Background: The four-compartment (4C) model is a criterion method for evaluating body composition tools like bioelectrical impedance analysis (BIA). This systematic review assessed the clinical equivalence of BIA devices compared to the 4C model and explored limitations in using the 4C model as a criterion method. Methods: Twelve cross-sectional and baseline longitudinal studies involving healthy, weight-stable, non-athlete, non-pregnant adults were included. The primary outcome was a Bland–Altman analysis, with bias, limits of agreement, and proportional bias extracted from each paper. The study quality was evaluated using the AXIS tool. Due to the high variability across studies, a meta-analysis was not performed. Results: BIA devices generally performed poorly against the 4C model estimates of percentage body fat and fat-free mass.

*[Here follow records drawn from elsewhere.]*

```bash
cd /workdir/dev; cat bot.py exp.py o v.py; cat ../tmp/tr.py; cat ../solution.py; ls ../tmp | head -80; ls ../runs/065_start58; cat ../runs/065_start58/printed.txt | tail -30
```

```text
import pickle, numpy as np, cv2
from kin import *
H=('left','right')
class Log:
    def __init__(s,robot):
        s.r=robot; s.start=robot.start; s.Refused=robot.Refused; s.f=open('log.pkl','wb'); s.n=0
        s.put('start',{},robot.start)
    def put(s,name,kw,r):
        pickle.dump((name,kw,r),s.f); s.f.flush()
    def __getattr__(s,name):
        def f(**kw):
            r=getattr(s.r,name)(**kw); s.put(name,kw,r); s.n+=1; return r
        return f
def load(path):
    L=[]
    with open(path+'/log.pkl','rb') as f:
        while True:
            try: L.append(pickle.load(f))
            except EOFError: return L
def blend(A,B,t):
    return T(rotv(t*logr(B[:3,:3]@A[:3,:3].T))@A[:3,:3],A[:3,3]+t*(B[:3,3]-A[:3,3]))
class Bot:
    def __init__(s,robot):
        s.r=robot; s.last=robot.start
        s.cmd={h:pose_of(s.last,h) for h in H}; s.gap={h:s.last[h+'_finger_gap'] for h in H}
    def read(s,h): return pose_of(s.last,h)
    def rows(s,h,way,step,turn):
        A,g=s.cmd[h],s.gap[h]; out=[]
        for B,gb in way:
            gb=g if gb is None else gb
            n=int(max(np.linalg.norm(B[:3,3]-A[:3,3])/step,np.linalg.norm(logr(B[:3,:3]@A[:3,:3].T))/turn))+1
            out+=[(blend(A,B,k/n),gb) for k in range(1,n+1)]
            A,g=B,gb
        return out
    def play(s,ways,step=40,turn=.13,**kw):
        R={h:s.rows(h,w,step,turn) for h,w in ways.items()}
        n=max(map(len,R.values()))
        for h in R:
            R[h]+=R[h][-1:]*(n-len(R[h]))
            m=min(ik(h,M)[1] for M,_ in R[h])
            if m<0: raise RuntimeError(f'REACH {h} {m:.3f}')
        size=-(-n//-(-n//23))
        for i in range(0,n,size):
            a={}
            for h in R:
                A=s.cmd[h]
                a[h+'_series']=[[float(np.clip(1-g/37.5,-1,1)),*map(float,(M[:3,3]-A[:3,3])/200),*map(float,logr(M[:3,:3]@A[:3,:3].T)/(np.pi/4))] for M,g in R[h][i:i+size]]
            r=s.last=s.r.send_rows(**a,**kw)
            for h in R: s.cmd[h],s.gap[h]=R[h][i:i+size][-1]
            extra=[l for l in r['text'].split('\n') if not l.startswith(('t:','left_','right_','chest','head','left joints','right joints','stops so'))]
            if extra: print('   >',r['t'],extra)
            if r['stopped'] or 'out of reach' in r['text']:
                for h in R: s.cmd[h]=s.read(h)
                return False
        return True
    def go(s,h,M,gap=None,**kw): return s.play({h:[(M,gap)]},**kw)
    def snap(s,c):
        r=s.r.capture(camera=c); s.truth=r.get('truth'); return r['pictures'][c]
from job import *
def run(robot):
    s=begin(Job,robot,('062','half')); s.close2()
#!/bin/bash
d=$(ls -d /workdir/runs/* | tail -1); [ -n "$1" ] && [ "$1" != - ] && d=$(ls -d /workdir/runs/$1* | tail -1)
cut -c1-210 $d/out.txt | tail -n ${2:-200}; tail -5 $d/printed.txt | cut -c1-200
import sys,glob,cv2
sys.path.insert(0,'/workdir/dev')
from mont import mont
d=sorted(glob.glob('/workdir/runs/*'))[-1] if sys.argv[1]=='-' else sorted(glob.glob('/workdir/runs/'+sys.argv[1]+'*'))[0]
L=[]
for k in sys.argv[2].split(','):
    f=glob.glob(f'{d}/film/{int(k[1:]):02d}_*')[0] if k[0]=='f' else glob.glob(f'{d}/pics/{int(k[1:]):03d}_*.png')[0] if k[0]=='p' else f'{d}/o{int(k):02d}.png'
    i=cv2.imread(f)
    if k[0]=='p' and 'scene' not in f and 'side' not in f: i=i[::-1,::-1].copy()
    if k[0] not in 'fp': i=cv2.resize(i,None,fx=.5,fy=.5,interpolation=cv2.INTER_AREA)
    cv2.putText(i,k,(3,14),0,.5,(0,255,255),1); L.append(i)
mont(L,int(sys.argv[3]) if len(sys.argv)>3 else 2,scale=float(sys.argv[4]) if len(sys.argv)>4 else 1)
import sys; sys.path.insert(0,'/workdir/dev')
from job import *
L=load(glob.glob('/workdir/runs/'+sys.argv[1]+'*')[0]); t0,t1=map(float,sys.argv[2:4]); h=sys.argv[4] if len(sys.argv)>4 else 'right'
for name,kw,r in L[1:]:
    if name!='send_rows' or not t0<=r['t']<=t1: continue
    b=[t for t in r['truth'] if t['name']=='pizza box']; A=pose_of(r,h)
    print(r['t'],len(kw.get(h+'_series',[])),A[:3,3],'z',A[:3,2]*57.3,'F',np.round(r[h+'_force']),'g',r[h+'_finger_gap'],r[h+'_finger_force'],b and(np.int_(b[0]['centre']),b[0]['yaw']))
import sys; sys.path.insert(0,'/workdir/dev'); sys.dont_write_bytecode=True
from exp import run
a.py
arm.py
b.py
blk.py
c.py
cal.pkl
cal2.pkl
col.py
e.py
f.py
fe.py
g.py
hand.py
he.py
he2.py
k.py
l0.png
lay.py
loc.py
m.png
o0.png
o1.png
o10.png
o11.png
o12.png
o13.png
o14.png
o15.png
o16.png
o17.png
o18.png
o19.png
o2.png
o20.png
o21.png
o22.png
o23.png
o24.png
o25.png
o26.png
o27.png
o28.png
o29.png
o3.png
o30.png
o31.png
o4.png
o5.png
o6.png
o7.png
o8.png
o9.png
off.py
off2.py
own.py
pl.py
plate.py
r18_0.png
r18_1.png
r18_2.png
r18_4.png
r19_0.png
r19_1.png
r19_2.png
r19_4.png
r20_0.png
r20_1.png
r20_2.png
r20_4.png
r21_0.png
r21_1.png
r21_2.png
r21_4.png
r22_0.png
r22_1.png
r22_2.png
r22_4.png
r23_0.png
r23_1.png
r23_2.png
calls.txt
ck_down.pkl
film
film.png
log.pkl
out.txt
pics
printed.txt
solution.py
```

Across the 12 studies, mean bias for percentage body fat between BIA and the 4C model ranged from −3.5% to +4.4%, with limits of agreement typically spanning 15 to 20 percentage points. For fat-free mass, mean bias ranged from −3.9 kg to +1.8 kg, with limits of agreement often exceeding ±6 kg. These wide limits indicate non-equivalence at the individual level despite small mean differences. Differences in both BIA device design and variations in 4C methodology across studies may have contributed to these discrepancies. Conclusions: BIA estimates of percentage body fat and fat-free mass were overall not equivalent to the 4C model. Alternative criterion methods, such as MRI, and use of raw BIA data are recommended. Standardization of BIA devices is also needed for improved clinical and research use.

## Full-text entities

- **Diseases:** injury to (MESH:D014947)
- **Chemicals:** Mo (MESH:D008982), alcohol (MESH:D000438), water (MESH:D014867), deuterium (MESH:D003903), SFB7 (-)
- **Species:** Homo sapiens (human, species) [taxon 9606]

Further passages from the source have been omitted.